A Detailed Discussion on the Mandatory Medical Insurance Law in Dubai

The Health Insurance Law of Dubai, No 11 of 2013, compels every resident to have a level of health insurance that either meets or exceeds the minimum benefits stipulated by the Dubai Health Authority. The law was approved by his Highness Sheikh Mohammad Bin Rashid Al Maktoum, vice-president, prime minister, and Ruler of Dubai in 2013. The law came into effect in 2014.

The law further states that all Emiratis and Dubai ex-pats, including dependents, must have an insurance policy so that they can afford to pay their bills during any emergency or curative health needs.

The law is applicable on all economic zones of Dubai, including the free zones. The law initially focused on companies with more than 1000 employees, but it gradually came into effect in companies with 100+ employees. No residence visas are now issued in case the applicant doesn’t have medical insurance.

How is the Government Planning to Implement the Medical Insurance Law?

The Government of Dubai is planning to implement mandatory medical insurance in law in phases.

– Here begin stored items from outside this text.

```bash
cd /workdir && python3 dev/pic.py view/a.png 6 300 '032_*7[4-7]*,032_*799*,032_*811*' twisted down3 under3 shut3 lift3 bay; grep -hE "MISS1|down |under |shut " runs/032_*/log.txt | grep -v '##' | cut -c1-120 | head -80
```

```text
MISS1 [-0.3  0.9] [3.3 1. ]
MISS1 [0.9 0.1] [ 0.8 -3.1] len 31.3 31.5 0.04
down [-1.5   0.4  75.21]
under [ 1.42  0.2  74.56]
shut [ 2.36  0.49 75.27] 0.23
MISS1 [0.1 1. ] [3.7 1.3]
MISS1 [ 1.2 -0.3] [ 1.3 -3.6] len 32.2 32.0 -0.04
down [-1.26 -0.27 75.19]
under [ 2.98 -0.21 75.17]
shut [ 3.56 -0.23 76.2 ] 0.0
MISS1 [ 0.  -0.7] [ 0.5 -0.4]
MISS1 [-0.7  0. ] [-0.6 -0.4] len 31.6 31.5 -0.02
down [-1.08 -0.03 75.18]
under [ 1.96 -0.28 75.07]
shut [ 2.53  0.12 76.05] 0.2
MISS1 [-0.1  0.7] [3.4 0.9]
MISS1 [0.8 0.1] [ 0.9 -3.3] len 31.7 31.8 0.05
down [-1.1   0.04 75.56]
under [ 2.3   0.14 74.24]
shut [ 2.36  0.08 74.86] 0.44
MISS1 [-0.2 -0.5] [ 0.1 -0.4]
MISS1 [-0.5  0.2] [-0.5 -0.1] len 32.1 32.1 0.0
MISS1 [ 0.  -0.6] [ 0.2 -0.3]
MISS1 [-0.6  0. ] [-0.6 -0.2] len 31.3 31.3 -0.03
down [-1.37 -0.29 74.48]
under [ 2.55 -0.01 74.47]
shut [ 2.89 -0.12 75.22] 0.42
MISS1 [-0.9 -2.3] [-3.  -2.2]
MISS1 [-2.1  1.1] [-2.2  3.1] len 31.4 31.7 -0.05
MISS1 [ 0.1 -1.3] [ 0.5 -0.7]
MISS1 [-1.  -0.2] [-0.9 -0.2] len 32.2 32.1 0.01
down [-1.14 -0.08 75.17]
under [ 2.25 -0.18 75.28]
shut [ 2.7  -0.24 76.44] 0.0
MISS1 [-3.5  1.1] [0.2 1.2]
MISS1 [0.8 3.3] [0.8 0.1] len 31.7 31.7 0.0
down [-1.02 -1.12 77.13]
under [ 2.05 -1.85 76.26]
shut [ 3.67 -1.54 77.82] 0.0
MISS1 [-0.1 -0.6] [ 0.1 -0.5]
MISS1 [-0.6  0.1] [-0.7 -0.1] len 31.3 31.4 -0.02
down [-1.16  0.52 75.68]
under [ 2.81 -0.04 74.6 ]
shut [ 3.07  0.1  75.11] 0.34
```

The idea is to implement the plan based on the employment count of the company.

  • For employers having more than 1,000 employees, the law was put in place on 31stOctober 2014. Any violation would lead to strict penalties.


  • For employers having 100 to 999 employees, the law came into effect on 31stJuly 2015. Any violation would lead to strict penalties.


  • For employers having less than employees, the law was implemented on 30thJune 2016. Any violation would lead to strict penalties.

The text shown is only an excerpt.